I have always believed we are far more likely to stigmatize a whole group of people who are weaker than us just to verify a distorted sense of social hierarchy...

Anonymous said...

The fact that 65 percent of Americans do not want the mosque built there is proof that we're all Americans who are concerned, not just those who lost loved ones in the attack. As someone pointed out on a TV talk show, we would not want a liquor store, albeit legitimatly built, next to the Betty Ford rehab center to remind patients nor a strip joint next to a middle school. In fact, the whole area should be a memorial park as was suggested soon after the tragedy.

For once, it would be nice if the majority had a say in the affairs of our country.

Athena Smith said...

I fail to see the analogy. You mean that if someone sees the proposed Islamic Center he might relapse into what exactly?
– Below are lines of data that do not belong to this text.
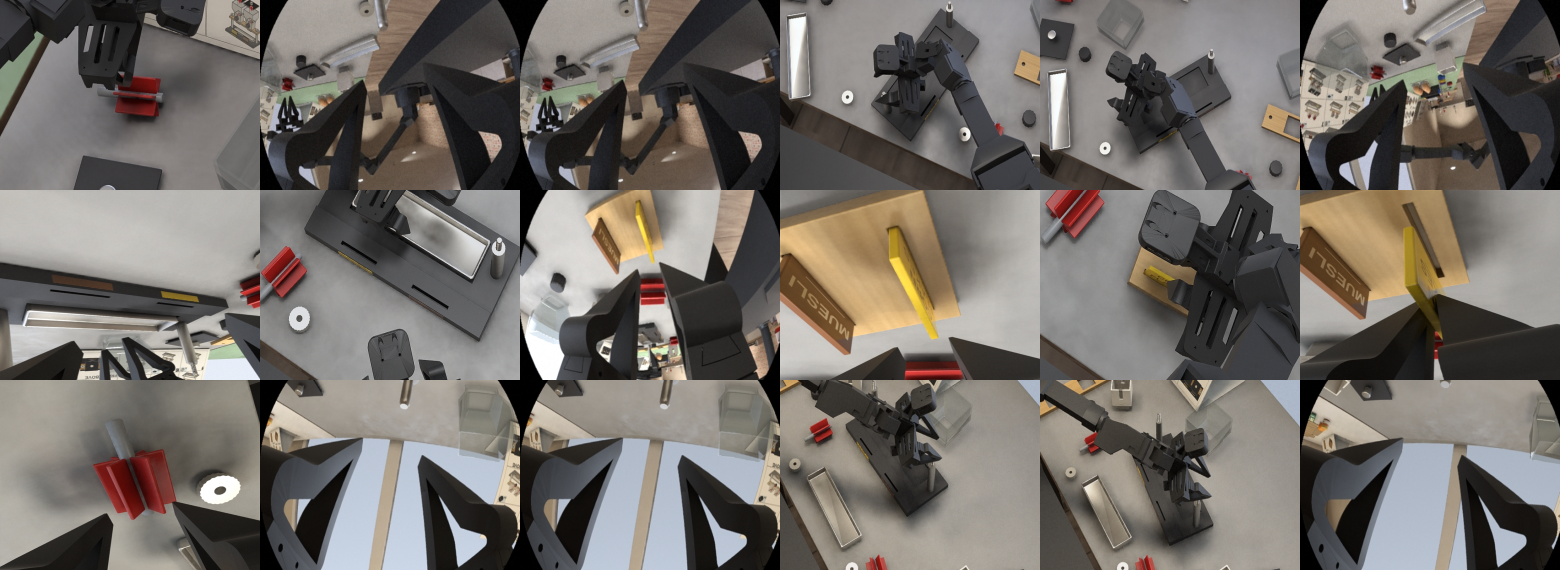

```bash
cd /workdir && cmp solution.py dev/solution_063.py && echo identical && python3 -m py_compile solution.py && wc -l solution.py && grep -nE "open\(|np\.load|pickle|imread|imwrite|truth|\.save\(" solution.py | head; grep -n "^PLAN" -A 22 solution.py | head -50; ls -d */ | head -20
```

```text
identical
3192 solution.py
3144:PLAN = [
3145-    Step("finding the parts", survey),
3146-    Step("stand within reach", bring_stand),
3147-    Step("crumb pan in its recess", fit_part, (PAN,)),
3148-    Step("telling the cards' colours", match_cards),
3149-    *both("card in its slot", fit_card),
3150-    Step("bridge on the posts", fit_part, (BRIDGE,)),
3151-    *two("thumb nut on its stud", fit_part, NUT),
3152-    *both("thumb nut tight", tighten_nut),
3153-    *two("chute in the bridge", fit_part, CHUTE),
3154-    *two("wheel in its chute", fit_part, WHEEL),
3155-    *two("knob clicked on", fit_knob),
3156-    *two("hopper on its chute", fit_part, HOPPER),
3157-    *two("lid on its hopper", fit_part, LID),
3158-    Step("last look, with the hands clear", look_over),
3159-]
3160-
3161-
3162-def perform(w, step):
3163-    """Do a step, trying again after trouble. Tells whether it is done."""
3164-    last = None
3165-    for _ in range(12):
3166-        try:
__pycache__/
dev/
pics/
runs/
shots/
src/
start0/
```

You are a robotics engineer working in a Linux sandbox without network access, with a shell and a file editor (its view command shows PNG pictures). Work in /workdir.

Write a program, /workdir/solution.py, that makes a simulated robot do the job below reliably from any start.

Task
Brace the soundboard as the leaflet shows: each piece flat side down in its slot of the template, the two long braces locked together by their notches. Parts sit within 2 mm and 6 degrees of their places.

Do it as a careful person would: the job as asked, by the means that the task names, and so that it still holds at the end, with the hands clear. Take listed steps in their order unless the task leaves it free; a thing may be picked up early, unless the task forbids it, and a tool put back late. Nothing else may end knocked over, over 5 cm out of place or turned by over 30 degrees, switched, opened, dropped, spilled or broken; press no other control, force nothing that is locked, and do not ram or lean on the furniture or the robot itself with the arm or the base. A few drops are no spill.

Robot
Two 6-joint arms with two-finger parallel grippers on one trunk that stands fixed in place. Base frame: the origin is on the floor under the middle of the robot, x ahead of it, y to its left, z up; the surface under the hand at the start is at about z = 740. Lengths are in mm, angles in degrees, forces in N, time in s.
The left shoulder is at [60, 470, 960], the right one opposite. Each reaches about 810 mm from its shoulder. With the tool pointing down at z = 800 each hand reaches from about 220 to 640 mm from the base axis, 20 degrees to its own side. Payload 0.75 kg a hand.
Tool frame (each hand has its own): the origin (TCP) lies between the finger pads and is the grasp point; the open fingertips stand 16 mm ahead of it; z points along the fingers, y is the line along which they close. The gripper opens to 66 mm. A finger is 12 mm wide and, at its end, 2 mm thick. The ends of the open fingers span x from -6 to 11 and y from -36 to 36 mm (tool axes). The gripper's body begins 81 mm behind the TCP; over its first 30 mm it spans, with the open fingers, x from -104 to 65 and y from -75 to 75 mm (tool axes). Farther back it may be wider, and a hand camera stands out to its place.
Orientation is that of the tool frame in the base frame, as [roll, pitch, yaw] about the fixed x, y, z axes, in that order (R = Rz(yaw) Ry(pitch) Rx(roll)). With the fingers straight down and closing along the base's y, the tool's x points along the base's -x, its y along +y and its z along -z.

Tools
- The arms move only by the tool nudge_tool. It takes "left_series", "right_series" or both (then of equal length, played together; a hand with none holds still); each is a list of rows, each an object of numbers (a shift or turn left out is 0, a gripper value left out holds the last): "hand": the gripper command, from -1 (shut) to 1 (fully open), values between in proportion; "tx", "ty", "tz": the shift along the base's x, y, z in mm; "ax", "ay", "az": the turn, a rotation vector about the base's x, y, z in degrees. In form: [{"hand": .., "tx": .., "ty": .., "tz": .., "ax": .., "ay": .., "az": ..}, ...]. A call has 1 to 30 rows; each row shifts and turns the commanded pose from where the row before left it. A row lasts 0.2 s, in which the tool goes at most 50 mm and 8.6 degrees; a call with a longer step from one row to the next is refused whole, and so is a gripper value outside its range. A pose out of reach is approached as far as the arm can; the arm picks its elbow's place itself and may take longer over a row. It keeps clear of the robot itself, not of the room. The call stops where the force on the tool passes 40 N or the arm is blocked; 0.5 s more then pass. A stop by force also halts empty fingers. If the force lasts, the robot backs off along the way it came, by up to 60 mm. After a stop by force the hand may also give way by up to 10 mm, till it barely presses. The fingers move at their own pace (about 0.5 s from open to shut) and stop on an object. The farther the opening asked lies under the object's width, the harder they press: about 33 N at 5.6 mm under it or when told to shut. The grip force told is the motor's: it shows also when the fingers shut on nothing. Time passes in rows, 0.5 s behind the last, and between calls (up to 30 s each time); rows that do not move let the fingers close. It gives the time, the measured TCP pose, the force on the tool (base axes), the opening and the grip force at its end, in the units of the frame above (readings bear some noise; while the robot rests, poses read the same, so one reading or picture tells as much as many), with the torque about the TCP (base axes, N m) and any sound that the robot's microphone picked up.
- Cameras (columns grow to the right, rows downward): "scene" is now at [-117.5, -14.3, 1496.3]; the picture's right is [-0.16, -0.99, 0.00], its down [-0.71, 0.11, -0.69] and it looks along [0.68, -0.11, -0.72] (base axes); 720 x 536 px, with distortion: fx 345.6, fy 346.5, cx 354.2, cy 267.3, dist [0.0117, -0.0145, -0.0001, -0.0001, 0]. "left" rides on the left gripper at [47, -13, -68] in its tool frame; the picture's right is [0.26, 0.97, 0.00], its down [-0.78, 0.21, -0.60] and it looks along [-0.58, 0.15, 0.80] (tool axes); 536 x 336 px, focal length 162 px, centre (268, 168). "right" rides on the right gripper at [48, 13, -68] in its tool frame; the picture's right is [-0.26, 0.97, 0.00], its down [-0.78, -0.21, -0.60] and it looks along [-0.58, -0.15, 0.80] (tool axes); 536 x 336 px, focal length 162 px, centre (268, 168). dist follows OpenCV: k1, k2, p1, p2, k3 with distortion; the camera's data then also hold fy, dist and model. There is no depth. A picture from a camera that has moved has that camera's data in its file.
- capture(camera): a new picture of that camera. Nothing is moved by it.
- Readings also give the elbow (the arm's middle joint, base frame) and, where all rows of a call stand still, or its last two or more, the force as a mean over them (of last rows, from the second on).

The majority has got it dead wrong. They are confusing Islam with radical islamism. And when I hear that we should not build the Islamic Center because we are at war with radical Islam, then someone please tell them that the proposed center will not serve radical Islam. Girls will be playing basketball in shorts over there for crying out loud.... Any idea what radical Islam would do to these girls in some Third World countries? Therefore, if you want to fight the radicals and fundamentalists, and I am with you on that one, help moderate Islam establish itself.For moderate Islam is at war with radical Islamism too. The moderates are on our side.

What the majority "wants" or in this case "understands" can never be the the guide to action. The constitution and the legal system should be. That can not be negotiated.

Realist said...

If there were a legitimate non-religious reason to deny the creation of this Muslim cultural center I would be all over it. But as it is clear that this is only fundamentalist Christian religious bigotry at work. Even Sarah Palin grudgingly allows they should have the right to build this center.

Who then is behind the opposition - and why? Enquiring minds want to know, yet where is the National Enquirer? Or any other major media outlet? Methinks something rotten in the Borough of Manhattan and it isn't just the street trash! Someone needs to expose this before it becomes unstoppable and leads to something we really don't want!